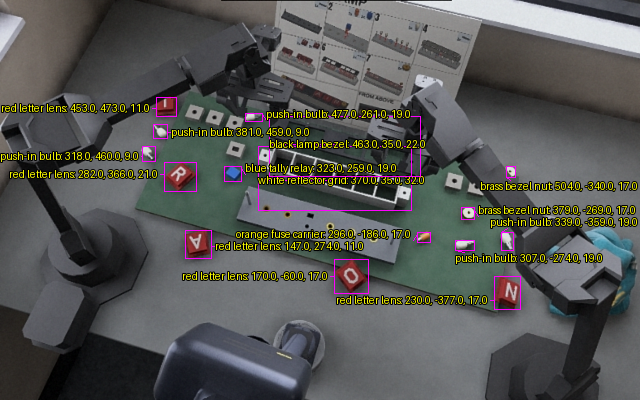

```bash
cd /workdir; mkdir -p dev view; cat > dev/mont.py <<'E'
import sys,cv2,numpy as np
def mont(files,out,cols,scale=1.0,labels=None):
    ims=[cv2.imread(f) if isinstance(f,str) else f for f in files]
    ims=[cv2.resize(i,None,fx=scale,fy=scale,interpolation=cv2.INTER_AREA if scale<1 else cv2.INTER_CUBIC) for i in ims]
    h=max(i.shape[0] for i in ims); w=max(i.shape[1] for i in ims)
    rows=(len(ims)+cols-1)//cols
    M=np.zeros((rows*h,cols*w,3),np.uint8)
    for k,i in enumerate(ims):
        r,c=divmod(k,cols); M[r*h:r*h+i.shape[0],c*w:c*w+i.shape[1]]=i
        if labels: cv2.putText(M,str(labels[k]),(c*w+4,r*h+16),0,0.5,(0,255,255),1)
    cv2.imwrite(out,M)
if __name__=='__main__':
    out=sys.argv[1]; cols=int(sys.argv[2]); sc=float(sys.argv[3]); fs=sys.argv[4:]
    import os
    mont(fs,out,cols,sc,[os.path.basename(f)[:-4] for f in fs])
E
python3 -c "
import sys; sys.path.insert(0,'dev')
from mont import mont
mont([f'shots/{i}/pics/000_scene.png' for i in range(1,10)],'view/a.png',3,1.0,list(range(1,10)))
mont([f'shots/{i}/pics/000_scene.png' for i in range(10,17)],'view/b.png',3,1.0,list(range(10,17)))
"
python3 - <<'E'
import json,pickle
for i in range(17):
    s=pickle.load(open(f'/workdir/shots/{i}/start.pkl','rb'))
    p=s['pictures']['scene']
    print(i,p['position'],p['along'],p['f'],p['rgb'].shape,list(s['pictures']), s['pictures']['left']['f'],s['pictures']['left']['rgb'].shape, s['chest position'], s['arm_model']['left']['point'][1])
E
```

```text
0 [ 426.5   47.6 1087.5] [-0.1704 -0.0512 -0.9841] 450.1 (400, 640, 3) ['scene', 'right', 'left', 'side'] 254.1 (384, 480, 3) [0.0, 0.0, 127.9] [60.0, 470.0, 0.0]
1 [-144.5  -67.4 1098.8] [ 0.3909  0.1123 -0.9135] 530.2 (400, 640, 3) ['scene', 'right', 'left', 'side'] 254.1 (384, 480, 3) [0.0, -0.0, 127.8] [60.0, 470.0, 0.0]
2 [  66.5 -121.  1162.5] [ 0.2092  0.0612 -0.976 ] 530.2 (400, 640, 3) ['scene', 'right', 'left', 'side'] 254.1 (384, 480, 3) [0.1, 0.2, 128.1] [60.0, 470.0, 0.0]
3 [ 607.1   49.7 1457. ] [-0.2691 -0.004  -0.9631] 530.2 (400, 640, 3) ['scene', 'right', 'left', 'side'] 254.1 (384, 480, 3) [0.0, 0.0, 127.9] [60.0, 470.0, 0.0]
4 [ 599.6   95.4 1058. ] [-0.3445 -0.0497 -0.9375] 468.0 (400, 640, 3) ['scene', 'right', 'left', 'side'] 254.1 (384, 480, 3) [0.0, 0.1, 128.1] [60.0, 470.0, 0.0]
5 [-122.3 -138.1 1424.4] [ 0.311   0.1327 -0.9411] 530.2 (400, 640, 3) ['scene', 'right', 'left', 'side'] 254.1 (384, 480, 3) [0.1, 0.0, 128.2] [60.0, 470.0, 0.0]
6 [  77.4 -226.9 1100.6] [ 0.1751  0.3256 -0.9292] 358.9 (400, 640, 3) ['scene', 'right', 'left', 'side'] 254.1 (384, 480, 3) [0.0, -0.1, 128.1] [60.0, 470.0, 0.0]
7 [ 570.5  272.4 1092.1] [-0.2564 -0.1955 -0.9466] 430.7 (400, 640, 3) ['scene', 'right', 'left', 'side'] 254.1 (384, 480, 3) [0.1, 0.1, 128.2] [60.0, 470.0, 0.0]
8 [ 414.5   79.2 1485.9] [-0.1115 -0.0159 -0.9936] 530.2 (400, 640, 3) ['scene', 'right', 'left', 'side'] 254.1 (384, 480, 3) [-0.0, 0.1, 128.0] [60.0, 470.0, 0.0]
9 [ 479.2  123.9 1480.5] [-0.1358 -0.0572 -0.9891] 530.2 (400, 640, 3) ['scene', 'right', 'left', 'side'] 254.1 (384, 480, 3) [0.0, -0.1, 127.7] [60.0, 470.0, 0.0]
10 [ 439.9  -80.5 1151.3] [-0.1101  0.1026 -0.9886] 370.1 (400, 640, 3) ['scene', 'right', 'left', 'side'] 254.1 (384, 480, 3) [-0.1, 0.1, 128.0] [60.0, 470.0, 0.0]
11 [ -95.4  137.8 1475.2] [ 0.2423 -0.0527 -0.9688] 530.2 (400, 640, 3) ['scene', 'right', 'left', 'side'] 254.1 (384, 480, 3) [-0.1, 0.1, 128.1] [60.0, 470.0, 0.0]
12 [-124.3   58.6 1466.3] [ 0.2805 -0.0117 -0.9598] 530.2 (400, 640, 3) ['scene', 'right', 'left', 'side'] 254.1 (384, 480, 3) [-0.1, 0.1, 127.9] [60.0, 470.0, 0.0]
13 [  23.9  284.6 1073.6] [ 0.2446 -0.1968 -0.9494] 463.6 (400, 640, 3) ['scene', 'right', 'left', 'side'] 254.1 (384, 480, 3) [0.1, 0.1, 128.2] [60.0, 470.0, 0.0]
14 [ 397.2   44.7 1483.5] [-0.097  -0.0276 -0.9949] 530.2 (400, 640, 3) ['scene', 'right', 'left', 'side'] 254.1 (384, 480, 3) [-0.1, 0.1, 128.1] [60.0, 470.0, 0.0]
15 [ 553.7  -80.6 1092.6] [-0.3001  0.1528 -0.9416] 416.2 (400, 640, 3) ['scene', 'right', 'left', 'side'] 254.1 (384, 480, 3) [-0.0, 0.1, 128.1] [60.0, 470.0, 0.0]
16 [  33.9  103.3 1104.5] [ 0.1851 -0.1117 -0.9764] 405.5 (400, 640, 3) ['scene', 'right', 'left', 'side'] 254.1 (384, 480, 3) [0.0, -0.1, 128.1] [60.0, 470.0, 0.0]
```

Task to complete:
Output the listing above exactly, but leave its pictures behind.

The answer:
```bash
cd /workdir; mkdir -p dev view; cat > dev/mont.py <<'E'
import sys,cv2,numpy as np
def mont(files,out,cols,scale=1.0,labels=None):
    ims=[cv2.imread(f) if isinstance(f,str) else f for f in files]
    ims=[cv2.resize(i,None,fx=scale,fy=scale,interpolation=cv2.INTER_AREA if scale<1 else cv2.INTER_CUBIC) for i in ims]
    h=max(i.shape[0] for i in ims); w=max(i.shape[1] for i in ims)
    rows=(len(ims)+cols-1)//cols
    M=np.zeros((rows*h,cols*w,3),np.uint8)
    for k,i in enumerate(ims):
        r,c=divmod(k,cols); M[r*h:r*h+i.shape[0],c*w:c*w+i.shape[1]]=i
        if labels: cv2.putText(M,str(labels[k]),(c*w+4,r*h+16),0,0.5,(0,255,255),1)
    cv2.imwrite(out,M)
if __name__=='__main__':
    out=sys.argv[1]; cols=int(sys.argv[2]); sc=float(sys.argv[3]); fs=sys.argv[4:]
    import os
    mont(fs,out,cols,sc,[os.path.basename(f)[:-4] for f in fs])
E
python3 -c "
import sys; sys.path.insert(0,'dev')
from mont import mont
mont([f'shots/{i}/pics/000_scene.png' for i in range(1,10)],'view/a.png',3,1.0,list(range(1,10)))
mont([f'shots/{i}/pics/000_scene.png' for i in range(10,17)],'view/b.png',3,1.0,list(range(10,17)))
"
python3 - <<'E'
import json,pickle
for i in range(17):
    s=pickle.load(open(f'/workdir/shots/{i}/start.pkl','rb'))
    p=s['pictures']['scene']
    print(i,p['position'],p['along'],p['f'],p['rgb'].shape,list(s['pictures']), s['pictures']['left']['f'],s['pictures']['left']['rgb'].shape, s['chest position'], s['arm_model']['left']['point'][1])
E
```

```text
0 [ 426.5   47.6 1087.5] [-0.1704 -0.0512 -0.9841] 450.1 (400, 640, 3) ['scene', 'right', 'left', 'side'] 254.1 (384, 480, 3) [0.0, 0.0, 127.9] [60.0, 470.0, 0.0]
1 [-144.5  -67.4 1098.8] [ 0.3909  0.1123 -0.9135] 530.2 (400, 640, 3) ['scene', 'right', 'left', 'side'] 254.1 (384, 480, 3) [0.0, -0.0, 127.8] [60.0, 470.0, 0.0]
2 [  66.5 -121.  1162.5] [ 0.2092  0.0612 -0.976 ] 530.2 (400, 640, 3) ['scene', 'right', 'left', 'side'] 254.1 (384, 480, 3) [0.1, 0.2, 128.1] [60.0, 470.0, 0.0]
3 [ 607.1   49.7 1457. ] [-0.2691 -0.004  -0.9631] 530.2 (400, 640, 3) ['scene', 'right', 'left', 'side'] 254.1 (384, 480, 3) [0.0, 0.0, 127.9] [60.0, 470.0, 0.0]
4 [ 599.6   95.4 1058. ] [-0.3445 -0.0497 -0.9375] 468.0 (400, 640, 3) ['scene', 'right', 'left', 'side'] 254.1 (384, 480, 3) [0.0, 0.1, 128.1] [60.0, 470.0, 0.0]
5 [-122.3 -138.1 1424.4] [ 0.311   0.1327 -0.9411] 530.2 (400, 640, 3) ['scene', 'right', 'left', 'side'] 254.1 (384, 480, 3) [0.1, 0.0, 128.2] [60.0, 470.0, 0.0]
6 [  77.4 -226.9 1100.6] [ 0.1751  0.3256 -0.9292] 358.9 (400, 640, 3) ['scene', 'right', 'left', 'side'] 254.1 (384, 480, 3) [0.0, -0.1, 128.1] [60.0, 470.0, 0.0]
7 [ 570.5  272.4 1092.1] [-0.2564 -0.1955 -0.9466] 430.7 (400, 640, 3) ['scene', 'right', 'left', 'side'] 254.1 (384, 480, 3) [0.1, 0.1, 128.2] [60.0, 470.0, 0.0]
8 [ 414.5   79.2 1485.9] [-0.1115 -0.0159 -0.9936] 530.2 (400, 640, 3) ['scene', 'right', 'left', 'side'] 254.1 (384, 480, 3) [-0.0, 0.1, 128.0] [60.0, 470.0, 0.0]
9 [ 479.2  123.9 1480.5] [-0.1358 -0.0572 -0.9891] 530.2 (400, 640, 3) ['scene', 'right', 'left', 'side'] 254.1 (384, 480, 3) [0.0, -0.1, 127.7] [60.0, 470.0, 0.0]
10 [ 439.9  -80.5 1151.3] [-0.1101  0.1026 -0.9886] 370.1 (400, 640, 3) ['scene', 'right', 'left', 'side'] 254.1 (384, 480, 3) [-0.1, 0.1, 128.0] [60.0, 470.0, 0.0]
11 [ -95.4  137.8 1475.2] [ 0.2423 -0.0527 -0.9688] 530.2 (400, 640, 3) ['scene', 'right', 'left', 'side'] 254.1 (384, 480, 3) [-0.1, 0.1, 128.1] [60.0, 470.0, 0.0]
12 [-124.3   58.6 1466.3] [ 0.2805 -0.0117 -0.9598] 530.2 (400, 640, 3) ['scene', 'right', 'left', 'side'] 254.1 (384, 480, 3) [-0.1, 0.1, 127.9] [60.0, 470.0, 0.0]
13 [  23.9  284.6 1073.6] [ 0.2446 -0.1968 -0.9494] 463.6 (400, 640, 3) ['scene', 'right', 'left', 'side'] 254.1 (384, 480, 3) [0.1, 0.1, 128.2] [60.0, 470.0, 0.0]
14 [ 397.2   44.7 1483.5] [-0.097  -0.0276 -0.9949] 530.2 (400, 640, 3) ['scene', 'right', 'left', 'side'] 254.1 (384, 480, 3) [-0.1, 0.1, 128.1] [60.0, 470.0, 0.0]
15 [ 553.7  -80.6 1092.6] [-0.3001  0.1528 -0.9416] 416.2 (400, 640, 3) ['scene', 'right', 'left', 'side'] 254.1 (384, 480, 3) [-0.0, 0.1, 128.1] [60.0, 470.0, 0.0]
16 [  33.9  103.3 1104.5] [ 0.1851 -0.1117 -0.9764] 405.5 (400, 640, 3) ['scene', 'right', 'left', 'side'] 254.1 (384, 480, 3) [0.0, -0.1, 128.1] [60.0, 470.0, 0.0]
```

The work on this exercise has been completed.